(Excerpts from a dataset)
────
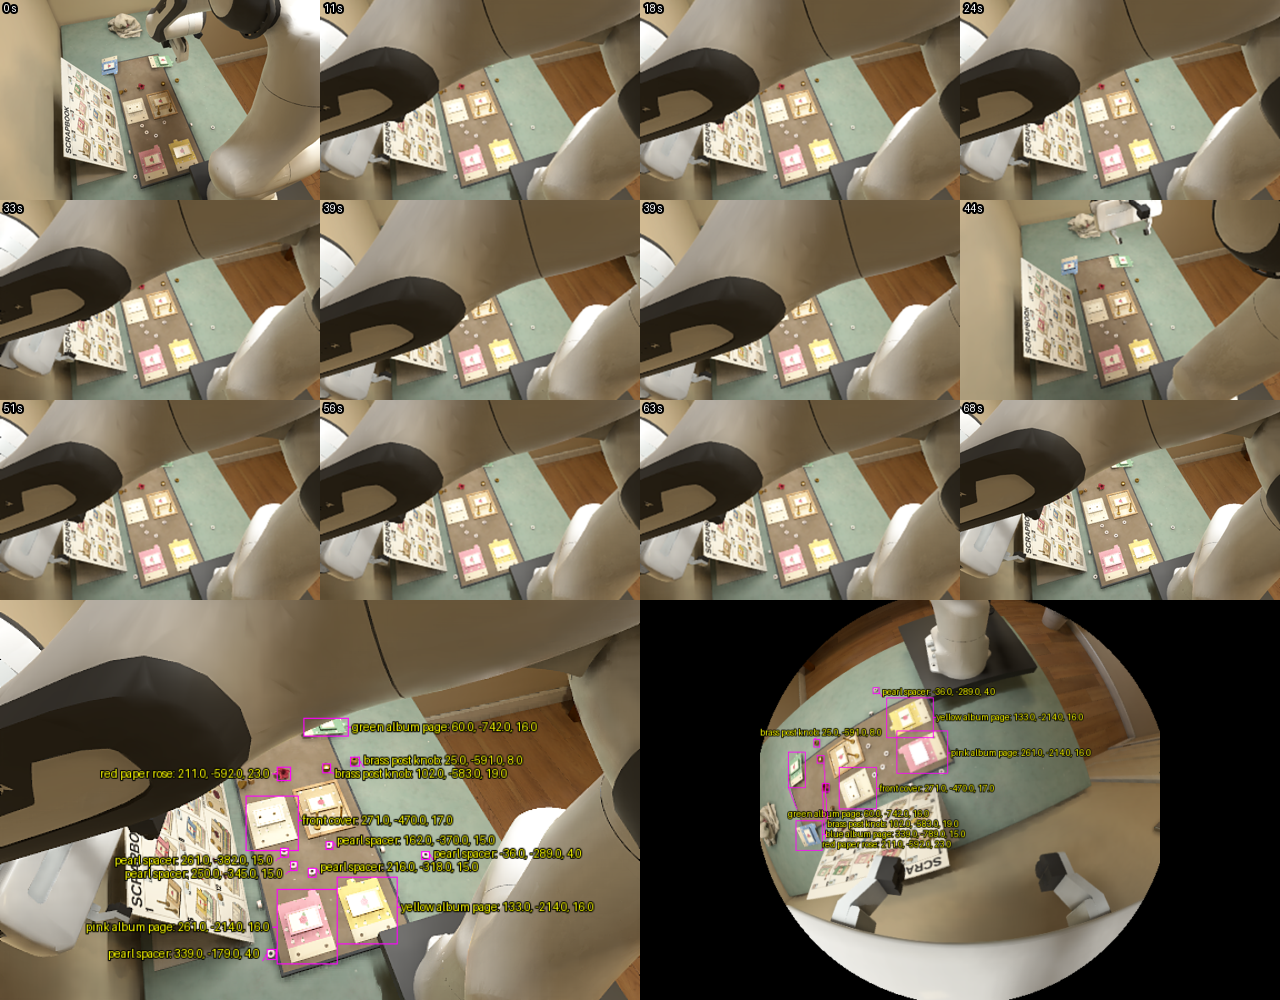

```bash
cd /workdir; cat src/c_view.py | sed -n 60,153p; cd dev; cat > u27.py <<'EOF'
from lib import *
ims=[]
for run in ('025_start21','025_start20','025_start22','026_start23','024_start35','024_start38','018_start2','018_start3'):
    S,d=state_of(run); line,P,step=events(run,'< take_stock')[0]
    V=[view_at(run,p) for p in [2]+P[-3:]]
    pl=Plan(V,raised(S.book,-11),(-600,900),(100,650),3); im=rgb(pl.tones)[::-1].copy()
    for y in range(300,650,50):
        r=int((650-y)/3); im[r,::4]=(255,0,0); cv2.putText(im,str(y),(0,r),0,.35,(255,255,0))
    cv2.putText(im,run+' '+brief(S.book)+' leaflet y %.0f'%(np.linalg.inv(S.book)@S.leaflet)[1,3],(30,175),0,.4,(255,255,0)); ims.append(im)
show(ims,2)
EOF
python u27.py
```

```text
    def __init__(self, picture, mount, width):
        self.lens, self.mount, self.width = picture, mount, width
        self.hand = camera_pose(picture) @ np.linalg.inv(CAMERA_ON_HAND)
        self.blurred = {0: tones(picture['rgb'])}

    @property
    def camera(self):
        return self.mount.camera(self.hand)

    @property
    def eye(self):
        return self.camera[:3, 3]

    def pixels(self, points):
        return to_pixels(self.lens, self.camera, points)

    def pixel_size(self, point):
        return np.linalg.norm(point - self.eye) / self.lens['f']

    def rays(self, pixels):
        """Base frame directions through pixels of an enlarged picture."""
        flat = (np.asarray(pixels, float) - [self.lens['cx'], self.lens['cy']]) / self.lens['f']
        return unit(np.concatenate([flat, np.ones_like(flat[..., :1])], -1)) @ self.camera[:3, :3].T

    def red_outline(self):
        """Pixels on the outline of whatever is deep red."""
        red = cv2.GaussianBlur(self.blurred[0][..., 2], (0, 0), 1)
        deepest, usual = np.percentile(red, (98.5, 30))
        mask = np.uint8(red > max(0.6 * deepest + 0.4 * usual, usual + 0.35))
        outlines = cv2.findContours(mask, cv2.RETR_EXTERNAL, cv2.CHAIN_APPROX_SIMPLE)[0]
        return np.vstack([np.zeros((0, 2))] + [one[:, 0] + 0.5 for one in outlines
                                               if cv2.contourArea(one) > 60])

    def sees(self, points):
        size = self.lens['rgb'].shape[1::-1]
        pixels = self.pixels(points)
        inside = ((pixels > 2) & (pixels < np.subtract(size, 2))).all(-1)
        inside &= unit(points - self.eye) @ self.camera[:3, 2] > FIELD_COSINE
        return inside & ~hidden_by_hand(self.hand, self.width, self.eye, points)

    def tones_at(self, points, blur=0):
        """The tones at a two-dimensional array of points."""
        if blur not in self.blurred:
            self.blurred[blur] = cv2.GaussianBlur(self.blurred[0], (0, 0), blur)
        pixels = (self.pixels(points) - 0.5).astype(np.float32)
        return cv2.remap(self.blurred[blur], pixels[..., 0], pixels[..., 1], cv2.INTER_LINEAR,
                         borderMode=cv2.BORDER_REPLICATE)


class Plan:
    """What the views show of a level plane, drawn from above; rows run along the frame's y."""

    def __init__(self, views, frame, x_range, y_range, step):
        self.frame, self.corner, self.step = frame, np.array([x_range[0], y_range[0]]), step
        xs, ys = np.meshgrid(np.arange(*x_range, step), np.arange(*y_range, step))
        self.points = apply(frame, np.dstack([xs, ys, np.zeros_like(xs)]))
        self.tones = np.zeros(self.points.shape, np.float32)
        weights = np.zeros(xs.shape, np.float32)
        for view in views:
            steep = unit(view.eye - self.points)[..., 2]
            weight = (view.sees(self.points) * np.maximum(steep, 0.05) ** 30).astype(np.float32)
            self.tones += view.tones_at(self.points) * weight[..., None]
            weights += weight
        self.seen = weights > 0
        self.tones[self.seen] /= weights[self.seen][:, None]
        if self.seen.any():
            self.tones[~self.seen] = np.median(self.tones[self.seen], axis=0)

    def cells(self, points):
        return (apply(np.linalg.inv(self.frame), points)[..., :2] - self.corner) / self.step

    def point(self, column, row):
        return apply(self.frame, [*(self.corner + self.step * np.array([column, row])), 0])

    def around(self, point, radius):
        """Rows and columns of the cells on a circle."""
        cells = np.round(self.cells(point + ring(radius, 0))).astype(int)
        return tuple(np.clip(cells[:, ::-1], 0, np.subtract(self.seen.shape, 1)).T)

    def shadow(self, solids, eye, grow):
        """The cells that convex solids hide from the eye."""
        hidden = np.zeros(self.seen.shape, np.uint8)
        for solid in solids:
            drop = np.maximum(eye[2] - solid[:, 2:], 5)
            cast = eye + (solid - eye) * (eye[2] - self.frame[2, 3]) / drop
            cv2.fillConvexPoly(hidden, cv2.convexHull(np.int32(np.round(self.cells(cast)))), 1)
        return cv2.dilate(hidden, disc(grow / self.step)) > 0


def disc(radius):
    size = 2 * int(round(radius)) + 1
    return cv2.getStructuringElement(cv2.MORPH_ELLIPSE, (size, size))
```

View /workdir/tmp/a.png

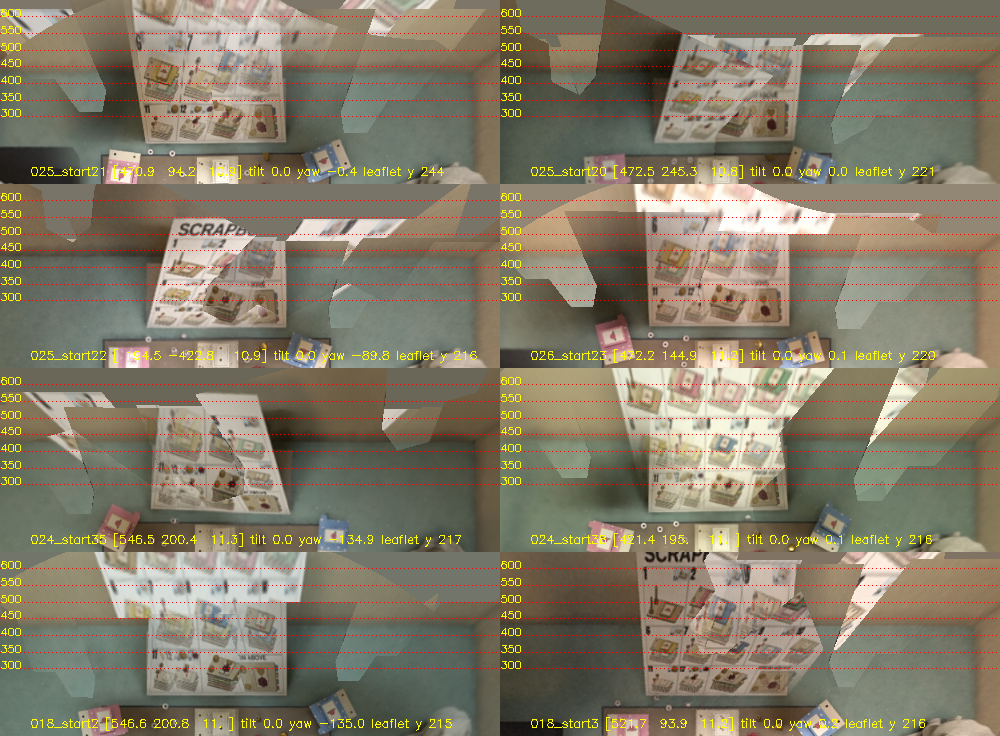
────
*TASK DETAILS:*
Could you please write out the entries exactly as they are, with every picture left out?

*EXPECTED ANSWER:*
```bash
cd /workdir; cat src/c_view.py | sed -n 60,153p; cd dev; cat > u27.py <<'EOF'
from lib import *
ims=[]
for run in ('025_start21','025_start20','025_start22','026_start23','024_start35','024_start38','018_start2','018_start3'):
    S,d=state_of(run); line,P,step=events(run,'< take_stock')[0]
    V=[view_at(run,p) for p in [2]+P[-3:]]
    pl=Plan(V,raised(S.book,-11),(-600,900),(100,650),3); im=rgb(pl.tones)[::-1].copy()
    for y in range(300,650,50):
        r=int((650-y)/3); im[r,::4]=(255,0,0); cv2.putText(im,str(y),(0,r),0,.35,(255,255,0))
    cv2.putText(im,run+' '+brief(S.book)+' leaflet y %.0f'%(np.linalg.inv(S.book)@S.leaflet)[1,3],(30,175),0,.4,(255,255,0)); ims.append(im)
show(ims,2)
EOF
python u27.py
```

```text
    def __init__(self, picture, mount, width):
        self.lens, self.mount, self.width = picture, mount, width
        self.hand = camera_pose(picture) @ np.linalg.inv(CAMERA_ON_HAND)
        self.blurred = {0: tones(picture['rgb'])}

    @property
    def camera(self):
        return self.mount.camera(self.hand)

    @property
    def eye(self):
        return self.camera[:3, 3]

    def pixels(self, points):
        return to_pixels(self.lens, self.camera, points)

    def pixel_size(self, point):
        return np.linalg.norm(point - self.eye) / self.lens['f']

    def rays(self, pixels):
        """Base frame directions through pixels of an enlarged picture."""
        flat = (np.asarray(pixels, float) - [self.lens['cx'], self.lens['cy']]) / self.lens['f']
        return unit(np.concatenate([flat, np.ones_like(flat[..., :1])], -1)) @ self.camera[:3, :3].T

    def red_outline(self):
        """Pixels on the outline of whatever is deep red."""
        red = cv2.GaussianBlur(self.blurred[0][..., 2], (0, 0), 1)
        deepest, usual = np.percentile(red, (98.5, 30))
        mask = np.uint8(red > max(0.6 * deepest + 0.4 * usual, usual + 0.35))
        outlines = cv2.findContours(mask, cv2.RETR_EXTERNAL, cv2.CHAIN_APPROX_SIMPLE)[0]
        return np.vstack([np.zeros((0, 2))] + [one[:, 0] + 0.5 for one in outlines
                                               if cv2.contourArea(one) > 60])

    def sees(self, points):
        size = self.lens['rgb'].shape[1::-1]
        pixels = self.pixels(points)
        inside = ((pixels > 2) & (pixels < np.subtract(size, 2))).all(-1)
        inside &= unit(points - self.eye) @ self.camera[:3, 2] > FIELD_COSINE
        return inside & ~hidden_by_hand(self.hand, self.width, self.eye, points)

    def tones_at(self, points, blur=0):
        """The tones at a two-dimensional array of points."""
        if blur not in self.blurred:
            self.blurred[blur] = cv2.GaussianBlur(self.blurred[0], (0, 0), blur)
        pixels = (self.pixels(points) - 0.5).astype(np.float32)
        return cv2.remap(self.blurred[blur], pixels[..., 0], pixels[..., 1], cv2.INTER_LINEAR,
                         borderMode=cv2.BORDER_REPLICATE)


class Plan:
    """What the views show of a level plane, drawn from above; rows run along the frame's y."""

    def __init__(self, views, frame, x_range, y_range, step):
        self.frame, self.corner, self.step = frame, np.array([x_range[0], y_range[0]]), step
        xs, ys = np.meshgrid(np.arange(*x_range, step), np.arange(*y_range, step))
        self.points = apply(frame, np.dstack([xs, ys, np.zeros_like(xs)]))
        self.tones = np.zeros(self.points.shape, np.float32)
        weights = np.zeros(xs.shape, np.float32)
        for view in views:
            steep = unit(view.eye - self.points)[..., 2]
            weight = (view.sees(self.points) * np.maximum(steep, 0.05) ** 30).astype(np.float32)
            self.tones += view.tones_at(self.points) * weight[..., None]
            weights += weight
        self.seen = weights > 0
        self.tones[self.seen] /= weights[self.seen][:, None]
        if self.seen.any():
            self.tones[~self.seen] = np.median(self.tones[self.seen], axis=0)

    def cells(self, points):
        return (apply(np.linalg.inv(self.frame), points)[..., :2] - self.corner) / self.step

    def point(self, column, row):
        return apply(self.frame, [*(self.corner + self.step * np.array([column, row])), 0])

    def around(self, point, radius):
        """Rows and columns of the cells on a circle."""
        cells = np.round(self.cells(point + ring(radius, 0))).astype(int)
        return tuple(np.clip(cells[:, ::-1], 0, np.subtract(self.seen.shape, 1)).T)

    def shadow(self, solids, eye, grow):
        """The cells that convex solids hide from the eye."""
        hidden = np.zeros(self.seen.shape, np.uint8)
        for solid in solids:
            drop = np.maximum(eye[2] - solid[:, 2:], 5)
            cast = eye + (solid - eye) * (eye[2] - self.frame[2, 3]) / drop
            cv2.fillConvexPoly(hidden, cv2.convexHull(np.int32(np.round(self.cells(cast)))), 1)
        return cv2.dilate(hidden, disc(grow / self.step)) > 0


def disc(radius):
    size = 2 * int(round(radius)) + 1
    return cv2.getStructuringElement(cv2.MORPH_ELLIPSE, (size, size))
```

View /workdir/tmp/a.png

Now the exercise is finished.